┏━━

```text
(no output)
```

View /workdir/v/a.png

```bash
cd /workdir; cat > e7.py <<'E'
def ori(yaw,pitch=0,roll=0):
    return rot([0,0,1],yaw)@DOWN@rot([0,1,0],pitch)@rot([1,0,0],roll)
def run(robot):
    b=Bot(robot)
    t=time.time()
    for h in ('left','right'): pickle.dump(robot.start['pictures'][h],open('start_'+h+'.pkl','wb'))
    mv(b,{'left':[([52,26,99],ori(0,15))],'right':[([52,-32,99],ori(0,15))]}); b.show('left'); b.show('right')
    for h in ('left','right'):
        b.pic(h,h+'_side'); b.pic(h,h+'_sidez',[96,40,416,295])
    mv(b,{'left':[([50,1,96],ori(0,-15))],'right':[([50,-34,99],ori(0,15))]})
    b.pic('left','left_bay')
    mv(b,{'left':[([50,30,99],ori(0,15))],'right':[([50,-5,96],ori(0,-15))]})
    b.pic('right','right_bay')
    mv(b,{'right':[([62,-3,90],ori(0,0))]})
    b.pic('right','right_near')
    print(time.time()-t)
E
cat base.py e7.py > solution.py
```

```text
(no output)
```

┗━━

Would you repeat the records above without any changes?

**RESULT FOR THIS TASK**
```text
(no output)
```

View /workdir/v/a.png

```bash
cd /workdir; cat > e7.py <<'E'
def ori(yaw,pitch=0,roll=0):
    return rot([0,0,1],yaw)@DOWN@rot([0,1,0],pitch)@rot([1,0,0],roll)
def run(robot):
    b=Bot(robot)
    t=time.time()
    for h in ('left','right'): pickle.dump(robot.start['pictures'][h],open('start_'+h+'.pkl','wb'))
    mv(b,{'left':[([52,26,99],ori(0,15))],'right':[([52,-32,99],ori(0,15))]}); b.show('left'); b.show('right')
    for h in ('left','right'):
        b.pic(h,h+'_side'); b.pic(h,h+'_sidez',[96,40,416,295])
    mv(b,{'left':[([50,1,96],ori(0,-15))],'right':[([50,-34,99],ori(0,15))]})
    b.pic('left','left_bay')
    mv(b,{'left':[([50,30,99],ori(0,15))],'right':[([50,-5,96],ori(0,-15))]})
    b.pic('right','right_bay')
    mv(b,{'right':[([62,-3,90],ori(0,0))]})
    b.pic('right','right_near')
    print(time.time()-t)
E
cat base.py e7.py > solution.py
```

```text
(no output)
```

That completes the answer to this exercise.